Japanese electronics conglomerate Toshiba Corp said yesterday it will build a manufacturing complex in China, starting with a 7 billion yen (US$55 million) plant to make portable PCs.
The complex, located in Hangzhou in eastern Zhejiang province, will serve as a global production base for information technology-related goods and other products, a company spokesman said. The facilities will come on stream next year.
"Toshiba's long-term strategy will see several businesses establish production sites in China," the company said.
"Positioning Hangzhou as the common center for all of them will promote a highly efficient, optimized Chinese production network and reinforce global competitiveness."
Japan's electronics makers are steadily moving manufacturing operations to China from high-cost domestic factories and other sites in Asia, aiming to take advantage of low wage costs and to bolster their position in the potentially huge Chinese market.
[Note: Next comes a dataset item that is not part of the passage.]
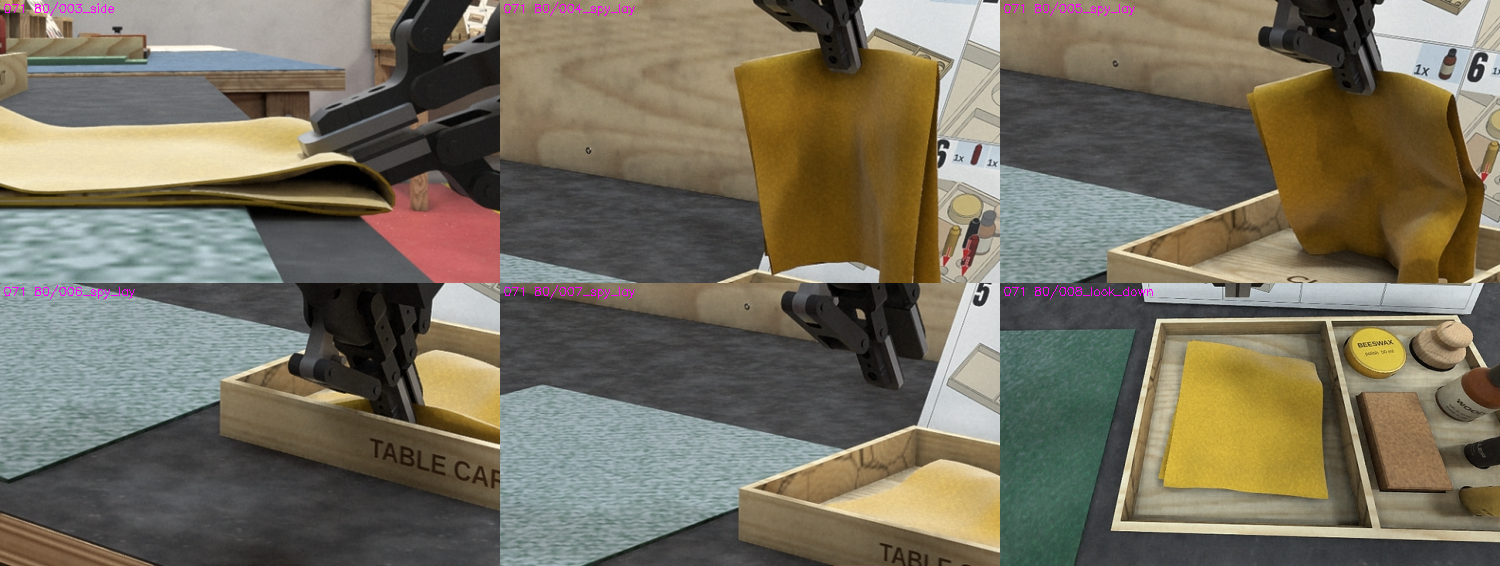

Toshiba currently has personal computer (PC) manufacturing plants in Japan, the Philippines, Germany and the United States.
Last year, it sharply scaled back its US PC operations and shifted much of that output to the Philippines to cut costs.
The new complex in China will start making notebook PCs in April 2003 at the rate of 750,000 a year, expanding to 2.4 million in 2004, and will serve as a global supply center.
That would be equivalent to nearly two-thirds of the 3.8 million PCs that Toshiba, which has been battling Dell Computer Corp (DELL.O) for the number-one spot in the global notebook PC market, aims to ship in the business year to next March.
Toshiba, like Japan's other semiconductor and electronics conglomerates, is trying urgently to bolster its competitiveness after the recent IT slump and pressure from aggressive foreign rivals pushed it deeply into the red in the last business year.